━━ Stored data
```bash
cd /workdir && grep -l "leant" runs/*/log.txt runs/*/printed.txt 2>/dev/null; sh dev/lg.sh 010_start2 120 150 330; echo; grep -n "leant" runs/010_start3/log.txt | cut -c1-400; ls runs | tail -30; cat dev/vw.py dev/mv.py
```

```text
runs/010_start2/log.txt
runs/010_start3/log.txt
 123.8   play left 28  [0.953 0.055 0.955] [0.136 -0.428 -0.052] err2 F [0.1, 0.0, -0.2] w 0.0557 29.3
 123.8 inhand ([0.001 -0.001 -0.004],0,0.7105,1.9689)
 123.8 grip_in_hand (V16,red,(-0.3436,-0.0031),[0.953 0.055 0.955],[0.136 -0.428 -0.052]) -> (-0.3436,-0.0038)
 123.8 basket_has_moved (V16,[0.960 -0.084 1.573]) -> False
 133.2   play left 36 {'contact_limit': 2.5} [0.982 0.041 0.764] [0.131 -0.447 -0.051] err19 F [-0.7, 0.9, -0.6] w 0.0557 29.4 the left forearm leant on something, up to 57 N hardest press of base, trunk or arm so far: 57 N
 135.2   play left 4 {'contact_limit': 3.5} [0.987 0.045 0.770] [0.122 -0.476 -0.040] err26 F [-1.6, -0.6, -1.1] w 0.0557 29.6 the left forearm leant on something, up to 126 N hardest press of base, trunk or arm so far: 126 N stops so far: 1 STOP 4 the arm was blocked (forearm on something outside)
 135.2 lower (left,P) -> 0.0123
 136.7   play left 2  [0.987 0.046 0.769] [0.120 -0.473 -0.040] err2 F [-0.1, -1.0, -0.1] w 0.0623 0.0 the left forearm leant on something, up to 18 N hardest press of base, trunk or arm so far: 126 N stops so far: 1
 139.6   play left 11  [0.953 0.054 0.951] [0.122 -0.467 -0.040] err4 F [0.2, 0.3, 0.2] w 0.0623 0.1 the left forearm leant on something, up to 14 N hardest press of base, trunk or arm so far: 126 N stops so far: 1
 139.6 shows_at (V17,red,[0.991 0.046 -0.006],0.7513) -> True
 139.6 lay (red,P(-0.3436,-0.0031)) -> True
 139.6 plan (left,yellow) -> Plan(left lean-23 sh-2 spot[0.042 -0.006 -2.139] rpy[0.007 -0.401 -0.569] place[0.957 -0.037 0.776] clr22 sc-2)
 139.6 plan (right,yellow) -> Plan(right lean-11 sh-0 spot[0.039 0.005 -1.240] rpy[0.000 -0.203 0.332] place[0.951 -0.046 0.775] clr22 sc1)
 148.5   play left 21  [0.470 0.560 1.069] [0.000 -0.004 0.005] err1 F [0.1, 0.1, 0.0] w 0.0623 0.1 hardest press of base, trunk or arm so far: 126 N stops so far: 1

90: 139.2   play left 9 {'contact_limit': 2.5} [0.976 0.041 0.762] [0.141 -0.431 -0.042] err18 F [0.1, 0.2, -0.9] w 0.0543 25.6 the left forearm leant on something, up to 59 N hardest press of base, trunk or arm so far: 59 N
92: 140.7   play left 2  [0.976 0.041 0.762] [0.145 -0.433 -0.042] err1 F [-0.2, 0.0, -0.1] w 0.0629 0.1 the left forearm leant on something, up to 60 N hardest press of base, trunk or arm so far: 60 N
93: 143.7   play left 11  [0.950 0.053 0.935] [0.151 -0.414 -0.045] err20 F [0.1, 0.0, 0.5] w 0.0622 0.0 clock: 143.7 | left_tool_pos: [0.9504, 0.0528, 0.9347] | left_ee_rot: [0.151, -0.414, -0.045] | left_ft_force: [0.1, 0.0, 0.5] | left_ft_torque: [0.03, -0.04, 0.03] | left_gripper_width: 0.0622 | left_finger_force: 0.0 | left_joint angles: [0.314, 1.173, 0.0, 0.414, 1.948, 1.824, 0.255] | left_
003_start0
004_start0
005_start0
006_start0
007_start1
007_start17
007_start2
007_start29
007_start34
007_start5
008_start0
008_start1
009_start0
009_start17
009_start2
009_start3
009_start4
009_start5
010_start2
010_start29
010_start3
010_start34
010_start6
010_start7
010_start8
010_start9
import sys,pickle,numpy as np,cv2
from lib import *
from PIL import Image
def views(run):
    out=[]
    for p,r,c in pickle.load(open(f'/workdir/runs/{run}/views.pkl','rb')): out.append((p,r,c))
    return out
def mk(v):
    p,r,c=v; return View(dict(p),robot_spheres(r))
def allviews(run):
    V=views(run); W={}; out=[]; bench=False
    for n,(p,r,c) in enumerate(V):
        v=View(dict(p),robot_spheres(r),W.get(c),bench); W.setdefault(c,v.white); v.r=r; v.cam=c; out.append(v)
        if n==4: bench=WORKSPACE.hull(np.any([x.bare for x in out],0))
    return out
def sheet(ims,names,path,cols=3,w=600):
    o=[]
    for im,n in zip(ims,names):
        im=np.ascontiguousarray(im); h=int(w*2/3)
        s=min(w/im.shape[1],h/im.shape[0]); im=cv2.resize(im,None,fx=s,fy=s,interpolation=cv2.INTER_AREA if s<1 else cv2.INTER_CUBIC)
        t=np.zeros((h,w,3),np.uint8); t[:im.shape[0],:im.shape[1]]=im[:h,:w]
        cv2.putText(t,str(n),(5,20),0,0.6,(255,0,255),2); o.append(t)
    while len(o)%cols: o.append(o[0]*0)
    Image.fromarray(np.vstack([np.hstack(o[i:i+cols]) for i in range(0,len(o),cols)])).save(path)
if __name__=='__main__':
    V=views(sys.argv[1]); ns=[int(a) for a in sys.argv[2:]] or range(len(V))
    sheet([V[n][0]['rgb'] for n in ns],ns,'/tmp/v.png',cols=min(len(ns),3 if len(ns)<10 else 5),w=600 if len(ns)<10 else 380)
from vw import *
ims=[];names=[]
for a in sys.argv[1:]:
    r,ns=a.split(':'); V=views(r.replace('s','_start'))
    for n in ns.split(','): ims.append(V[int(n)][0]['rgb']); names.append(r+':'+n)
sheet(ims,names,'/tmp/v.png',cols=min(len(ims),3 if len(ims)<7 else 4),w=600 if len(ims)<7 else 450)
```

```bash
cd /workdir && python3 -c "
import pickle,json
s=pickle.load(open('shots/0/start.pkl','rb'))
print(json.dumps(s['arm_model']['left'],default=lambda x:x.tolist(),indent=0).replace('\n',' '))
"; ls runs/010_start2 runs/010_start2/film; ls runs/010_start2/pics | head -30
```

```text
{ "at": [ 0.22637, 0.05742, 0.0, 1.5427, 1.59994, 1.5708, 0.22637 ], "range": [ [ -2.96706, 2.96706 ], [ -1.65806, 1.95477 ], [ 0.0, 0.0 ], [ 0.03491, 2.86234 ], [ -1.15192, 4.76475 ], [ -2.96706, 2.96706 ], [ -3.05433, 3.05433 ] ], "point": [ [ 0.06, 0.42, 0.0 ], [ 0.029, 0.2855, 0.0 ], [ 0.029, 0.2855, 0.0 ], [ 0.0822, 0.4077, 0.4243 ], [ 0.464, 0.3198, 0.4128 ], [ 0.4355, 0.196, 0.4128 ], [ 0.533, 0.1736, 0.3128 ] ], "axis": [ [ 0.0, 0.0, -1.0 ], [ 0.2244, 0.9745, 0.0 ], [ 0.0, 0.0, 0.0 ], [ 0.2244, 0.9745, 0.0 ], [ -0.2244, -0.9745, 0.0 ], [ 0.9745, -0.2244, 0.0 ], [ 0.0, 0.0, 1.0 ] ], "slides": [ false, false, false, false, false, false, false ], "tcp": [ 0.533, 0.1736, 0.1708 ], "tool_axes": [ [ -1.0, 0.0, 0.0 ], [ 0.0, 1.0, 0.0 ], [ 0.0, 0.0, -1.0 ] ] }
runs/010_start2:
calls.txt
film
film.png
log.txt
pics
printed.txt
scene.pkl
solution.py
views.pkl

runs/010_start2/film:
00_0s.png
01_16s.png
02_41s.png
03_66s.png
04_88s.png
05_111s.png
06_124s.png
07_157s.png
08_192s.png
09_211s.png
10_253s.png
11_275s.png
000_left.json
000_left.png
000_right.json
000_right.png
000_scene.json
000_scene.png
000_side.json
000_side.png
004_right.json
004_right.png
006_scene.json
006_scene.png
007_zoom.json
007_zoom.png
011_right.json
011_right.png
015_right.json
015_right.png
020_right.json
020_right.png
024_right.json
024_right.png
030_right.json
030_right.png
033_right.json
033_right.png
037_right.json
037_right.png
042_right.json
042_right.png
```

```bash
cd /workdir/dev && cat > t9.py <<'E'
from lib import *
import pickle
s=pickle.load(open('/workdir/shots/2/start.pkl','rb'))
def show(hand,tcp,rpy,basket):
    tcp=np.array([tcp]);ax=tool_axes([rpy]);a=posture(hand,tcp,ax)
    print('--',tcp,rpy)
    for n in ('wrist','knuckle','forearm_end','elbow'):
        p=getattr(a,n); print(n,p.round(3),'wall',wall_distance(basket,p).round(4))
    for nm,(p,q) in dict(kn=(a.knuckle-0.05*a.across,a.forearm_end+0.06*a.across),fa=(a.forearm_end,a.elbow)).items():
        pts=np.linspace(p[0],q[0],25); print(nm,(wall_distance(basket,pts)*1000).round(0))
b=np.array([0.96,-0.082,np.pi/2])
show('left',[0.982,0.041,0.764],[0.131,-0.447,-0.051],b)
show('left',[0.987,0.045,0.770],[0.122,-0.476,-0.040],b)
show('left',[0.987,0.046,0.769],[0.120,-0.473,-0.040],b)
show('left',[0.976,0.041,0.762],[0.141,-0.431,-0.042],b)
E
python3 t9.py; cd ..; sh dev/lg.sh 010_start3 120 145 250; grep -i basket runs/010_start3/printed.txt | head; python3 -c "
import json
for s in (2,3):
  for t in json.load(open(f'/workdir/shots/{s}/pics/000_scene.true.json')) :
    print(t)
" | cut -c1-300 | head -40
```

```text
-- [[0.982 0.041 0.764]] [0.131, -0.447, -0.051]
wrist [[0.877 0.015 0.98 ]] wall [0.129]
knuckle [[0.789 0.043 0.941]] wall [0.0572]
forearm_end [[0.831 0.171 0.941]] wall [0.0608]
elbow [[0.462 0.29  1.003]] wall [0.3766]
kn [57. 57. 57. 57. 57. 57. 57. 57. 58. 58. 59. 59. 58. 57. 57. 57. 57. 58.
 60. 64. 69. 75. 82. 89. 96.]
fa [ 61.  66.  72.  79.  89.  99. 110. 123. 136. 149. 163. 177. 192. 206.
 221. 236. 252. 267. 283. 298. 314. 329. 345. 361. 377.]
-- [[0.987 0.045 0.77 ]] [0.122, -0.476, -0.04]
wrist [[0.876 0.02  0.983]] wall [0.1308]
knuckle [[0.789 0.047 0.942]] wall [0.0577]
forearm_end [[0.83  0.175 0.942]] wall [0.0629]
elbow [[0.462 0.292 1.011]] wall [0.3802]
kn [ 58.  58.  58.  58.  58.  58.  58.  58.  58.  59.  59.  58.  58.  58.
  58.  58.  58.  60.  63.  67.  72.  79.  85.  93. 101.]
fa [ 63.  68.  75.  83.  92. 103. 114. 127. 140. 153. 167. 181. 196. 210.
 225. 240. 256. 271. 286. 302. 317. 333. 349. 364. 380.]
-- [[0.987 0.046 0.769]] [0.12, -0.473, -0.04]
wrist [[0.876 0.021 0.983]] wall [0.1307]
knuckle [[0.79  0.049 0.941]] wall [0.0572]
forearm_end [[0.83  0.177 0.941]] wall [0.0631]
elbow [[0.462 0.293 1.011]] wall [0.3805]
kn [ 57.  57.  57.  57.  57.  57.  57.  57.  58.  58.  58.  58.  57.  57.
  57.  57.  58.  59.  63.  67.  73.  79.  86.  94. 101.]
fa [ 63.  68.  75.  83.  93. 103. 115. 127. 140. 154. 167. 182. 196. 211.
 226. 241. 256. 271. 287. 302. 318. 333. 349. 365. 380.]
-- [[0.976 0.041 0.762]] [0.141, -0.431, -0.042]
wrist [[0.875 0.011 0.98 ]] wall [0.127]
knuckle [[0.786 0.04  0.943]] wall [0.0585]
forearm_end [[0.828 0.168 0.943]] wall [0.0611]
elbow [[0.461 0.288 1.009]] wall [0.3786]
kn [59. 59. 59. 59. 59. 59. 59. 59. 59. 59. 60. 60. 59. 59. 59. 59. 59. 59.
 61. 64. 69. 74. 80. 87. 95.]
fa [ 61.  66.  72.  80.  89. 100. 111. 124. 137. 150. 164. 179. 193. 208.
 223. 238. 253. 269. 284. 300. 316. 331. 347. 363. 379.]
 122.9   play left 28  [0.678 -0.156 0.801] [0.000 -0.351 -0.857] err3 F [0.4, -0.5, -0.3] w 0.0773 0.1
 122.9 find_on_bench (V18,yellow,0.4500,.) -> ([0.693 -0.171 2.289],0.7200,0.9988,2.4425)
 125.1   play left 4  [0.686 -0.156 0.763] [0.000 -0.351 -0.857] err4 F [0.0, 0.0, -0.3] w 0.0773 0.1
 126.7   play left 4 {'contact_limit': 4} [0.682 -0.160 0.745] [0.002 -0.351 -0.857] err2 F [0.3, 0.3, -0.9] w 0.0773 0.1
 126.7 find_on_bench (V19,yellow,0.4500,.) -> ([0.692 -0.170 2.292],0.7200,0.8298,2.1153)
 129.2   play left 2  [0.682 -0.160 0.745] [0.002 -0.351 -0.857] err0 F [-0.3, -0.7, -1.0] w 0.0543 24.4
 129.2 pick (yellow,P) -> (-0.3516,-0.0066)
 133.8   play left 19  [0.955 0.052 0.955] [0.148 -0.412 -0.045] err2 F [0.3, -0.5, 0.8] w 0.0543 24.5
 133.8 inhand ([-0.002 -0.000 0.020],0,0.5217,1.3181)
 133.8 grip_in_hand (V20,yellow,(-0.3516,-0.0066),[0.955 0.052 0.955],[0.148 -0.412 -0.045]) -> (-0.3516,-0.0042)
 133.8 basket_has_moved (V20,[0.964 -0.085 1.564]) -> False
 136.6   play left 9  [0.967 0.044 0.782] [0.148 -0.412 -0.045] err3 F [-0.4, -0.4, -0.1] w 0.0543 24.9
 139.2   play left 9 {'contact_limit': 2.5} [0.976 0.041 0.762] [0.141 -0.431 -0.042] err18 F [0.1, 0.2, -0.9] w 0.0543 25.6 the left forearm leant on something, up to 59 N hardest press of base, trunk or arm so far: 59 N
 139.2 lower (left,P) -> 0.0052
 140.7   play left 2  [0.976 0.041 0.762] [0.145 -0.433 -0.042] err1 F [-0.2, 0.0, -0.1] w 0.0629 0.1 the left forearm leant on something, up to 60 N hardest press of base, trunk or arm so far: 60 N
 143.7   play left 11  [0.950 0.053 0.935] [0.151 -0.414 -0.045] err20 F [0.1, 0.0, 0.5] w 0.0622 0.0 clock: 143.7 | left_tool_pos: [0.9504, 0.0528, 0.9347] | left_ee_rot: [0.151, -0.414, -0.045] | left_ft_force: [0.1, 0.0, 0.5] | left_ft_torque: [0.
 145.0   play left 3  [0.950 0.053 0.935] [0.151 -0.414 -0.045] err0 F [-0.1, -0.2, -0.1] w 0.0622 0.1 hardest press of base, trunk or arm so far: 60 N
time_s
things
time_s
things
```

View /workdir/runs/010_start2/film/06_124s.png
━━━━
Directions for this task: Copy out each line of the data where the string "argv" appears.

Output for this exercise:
    V=views(sys.argv[1]); ns=[int(a) for a in sys.argv[2:]] or range(len(V))
for a in sys.argv[1:]:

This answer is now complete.